Thoughts of death. Not suicide… just dark thoughts. A near miss accident becomes a played out drama in my mind of EMS and wreckage and me or other strangers dying, spilling their last words to loved ones.

An unkind word of disagreement before leaving the house leaves me anxious, worrying about car accidents or meteors or gunmen hiding in bushes or malls… what if I don’t see them (loved ones) again?

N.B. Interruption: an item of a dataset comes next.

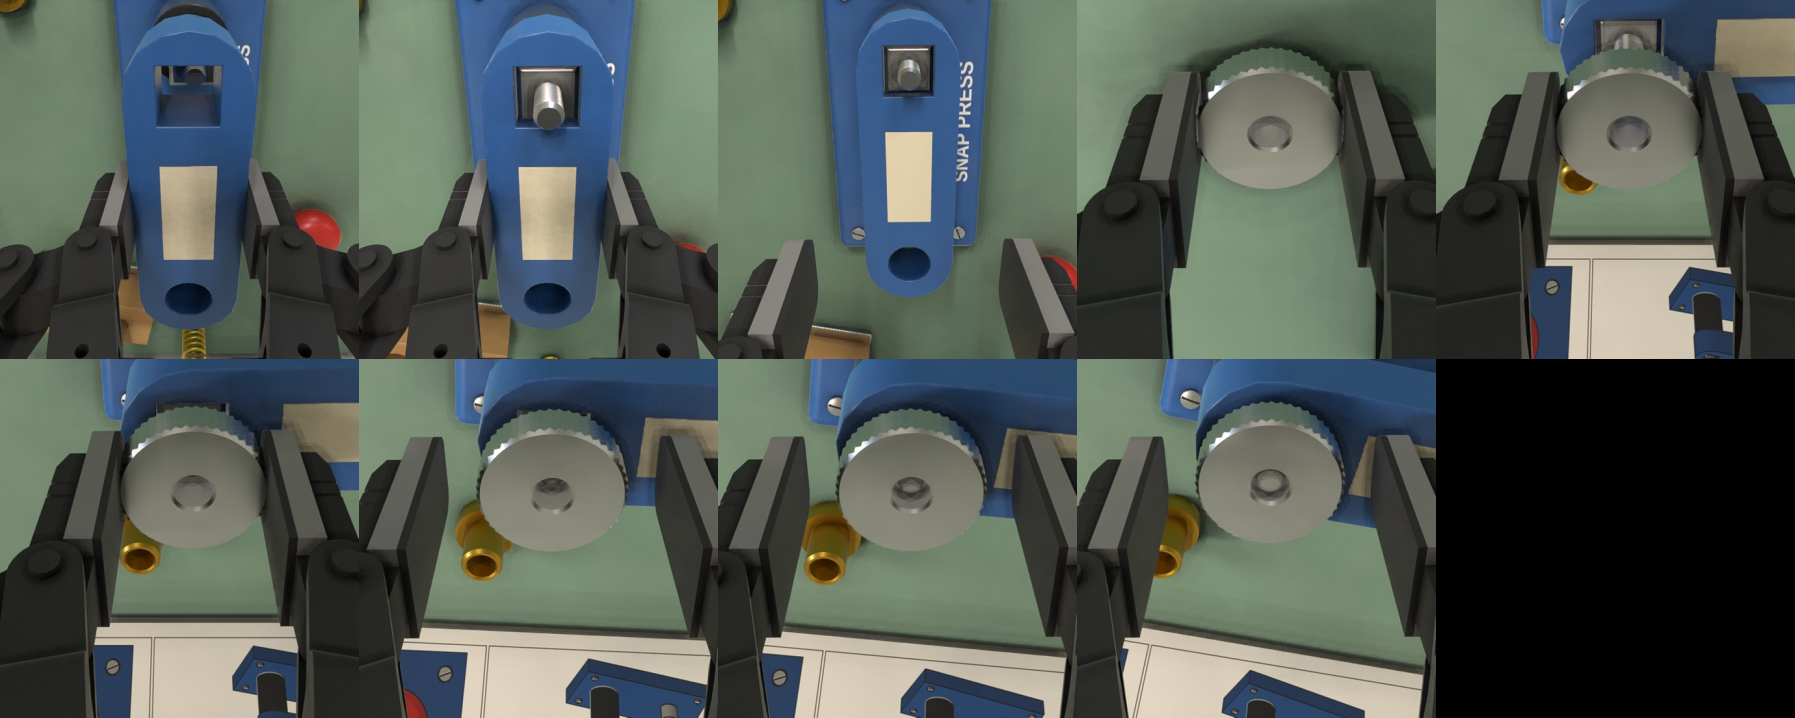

You probably cannot fathom a world in which 1/2 of what you see or hear leads to you thinking about the death of yourself or someone you love. The anxiety, the constant dark cloud… I never knew it wasn’t normal until I started taking that Wellbutrin. The silence was deafening. I had time to think about other things. For the first time I had some impulse control. My spending dropped. My bad behaviors (well most of them… I still have a tendency to leave my dishes unrinsed or sweep the kitchen but not put it in the tray and dispose of it… I still have no sense of time passing… so I’m frequently late) all but vanished. My moody temperment evened out.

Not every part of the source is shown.